Et je ne suis pas le seul ! C’est pourquoi je voudrais ici exhorter les autorités ivoiriennes, ainsi que, la Commission électorale indépendante, qui sont à cheval sur la question de la nationalité ivoirienne, à reprendre la liste électorale pour en extirper tous les Ivoiriens qui ont acquis la double nationalité, afin que justice soit faite une bonne fois pour toutes ; parce que l’article 48 n’est pas seulement valable pour ceux qui veulent se porter candidats à l’élection présidentielle. Je ne suis pas juriste, et je ne vais pas faire du juridisme, mais voici ce que m’inspire la décision judiciaire qui vient d’être rendue sur l’Affaire Tidjane Thiam.
Il y a au moins 30 ans, des membres de « l’élite » ivoirienne actuelle, formés à l’étranger sous Houphouët-Boigny, ont dû, pour diverses raisons et souvent à contre cœur, se trouver un emploi dans leur pays d’accueil, une fois leurs études terminées, soit à cause de leur spécialité, soit parce que le marché de l’emploi en Côte d’Ivoire commençait déjà à devenir exsangue. Ils avaient été happés par les grandes entreprises françaises ou américaines, alors même qu’en Côte d’Ivoire, à l’exception de ceux qui étaient « des fils de… », ils pouvaient passer des mois à arpenter les rues du Plateau pour déposer leurs Curriculum Vitae ici et là, à la recherche d’un emploi. Nombreux sont les membres de cette « l’élite » qui ont dû se résoudre à se prévaloir de la nationalité de leur pays d’accueil pour diverses raisons. Dans mon cas particulier, le renouvellement du passeport ivoirien, par le biais du Consulat de France, allait durer un peu plus de 6 mois. Non seulement, je ne pouvais rester six mois sans document officiel d’identité, ce délai aurait sérieusement affecté ma carrière professionnelle. Alors oui, j’ai dû acquérir la nationalité de mon pays d’accueil.

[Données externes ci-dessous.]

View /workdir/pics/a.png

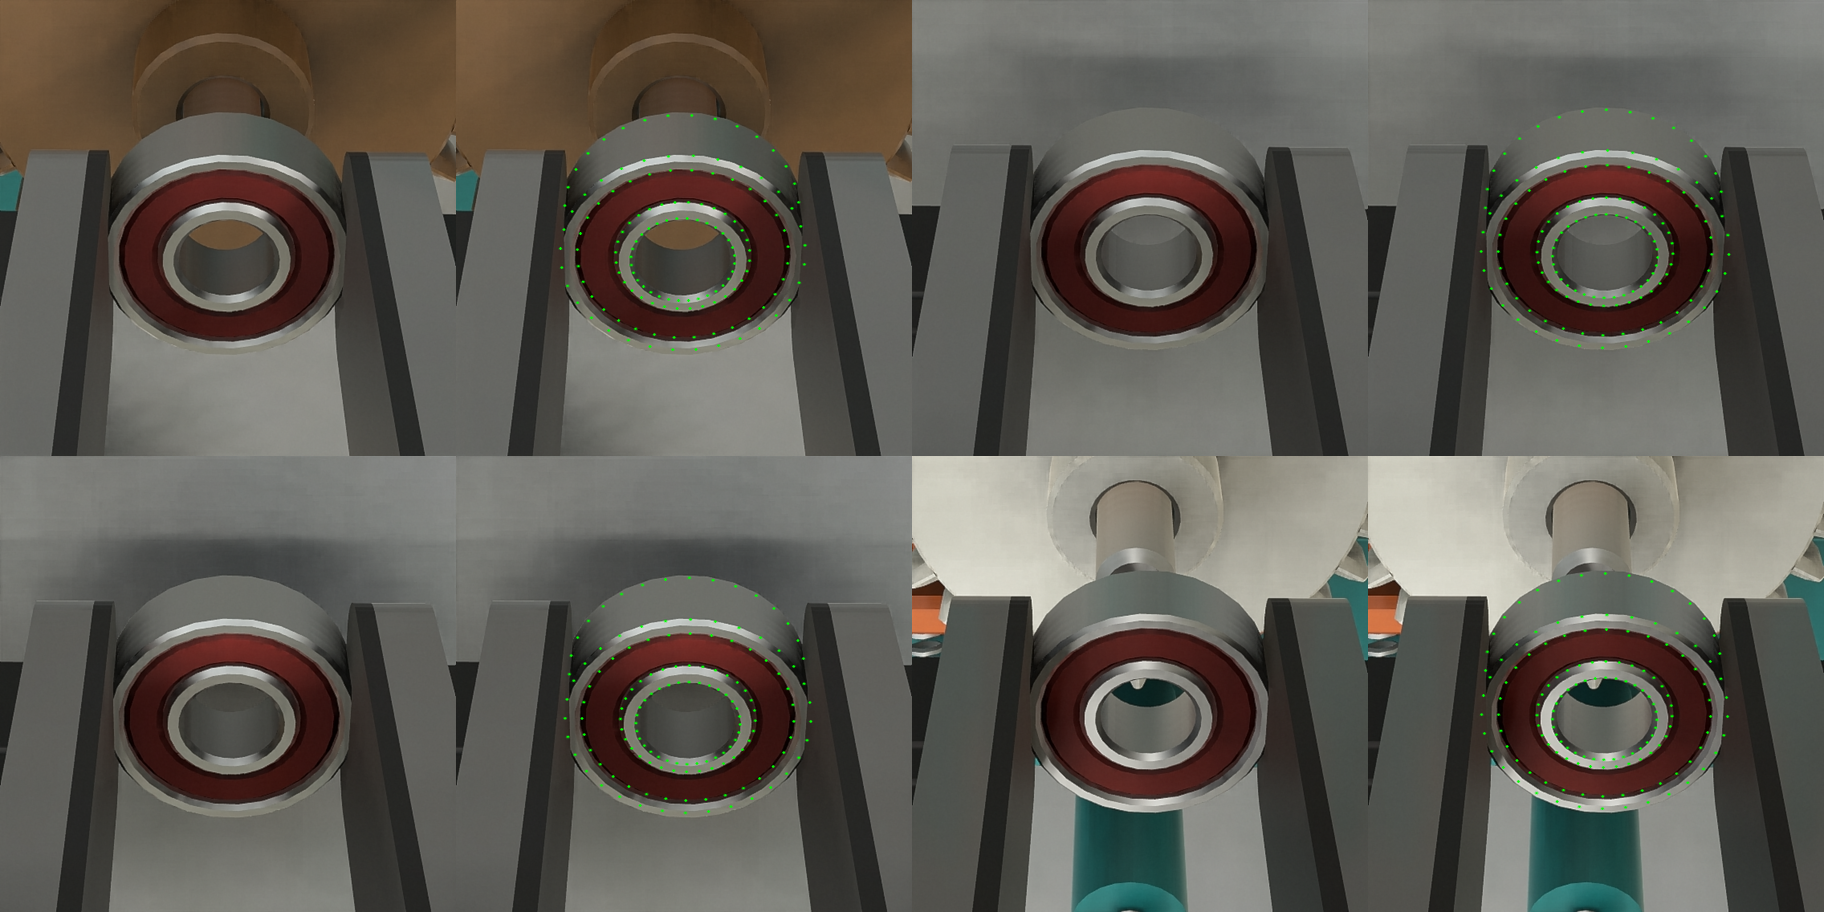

Cependant, à quelques années de l’âge légal de la retraite, j’ai décidé de rentrer dans le seul pays au monde qui me restait gravé dans le cœur et dans l’âme pour y apporter ma contribution, aussi infime qu’elle soit. Je tombe donc sous le coup de la même règle que Tidjane Thiam, même si je n’ai nulle intention de me porter candidat à une élection quelle qu’elle soit. Et je sais que plusieurs membres de « l’élite » ivoirienne de ma génération tombent donc sous le coup de cette même règle. Alors, s’il ne s’agit pas là d’écarter un candidat qui gêne, que justice soit faite, et que tous les Ivoiriens qui ont acquis la double nationalité soient rayés de la liste électorale. Ce sera facile, ils se connaissent tous, et je suis sûr qu’ils ne voudront pas s’associer à une telle forfaiture.

Mais puisqu’on y est, poussons le raisonnement un peu plus loin, et demandons à tous nos frères et sœurs qui, par concours de circonstance ou par nécessité, se sont prévalus de la nationalité ivoirienne, sans pour autant se séparer de leur nationalité d’origine. Et comme Jeannot Ahoussou Kouadio (ancien premier ministre, ancien président du Sénat, et d’origine burkinabé comme le président Alassane Ouattara, ndlr), à moins d’avoir subi une lobotomie, ils se connaissent et nous les connaissons. Ils sont nombreux dans les hautes sphères de l’administration ivoirienne et même au sein du gouvernement. Eux au moins auront l’avantage de ne pas se retrouver apatrides. Auront-ils le courage de s’identifier et de rejoindre Tidjane Thiam ou voudront-ils s’associer à une telle forfaiture et ouvrir la voie royale à ceux qui veulent à tout prix vaincre sans péril ? Les dieux ne rendent fous que ceux qu’ils veulent perdre (Sophocle). Allons-y seulement … et que cette folie prenne fin en 2025.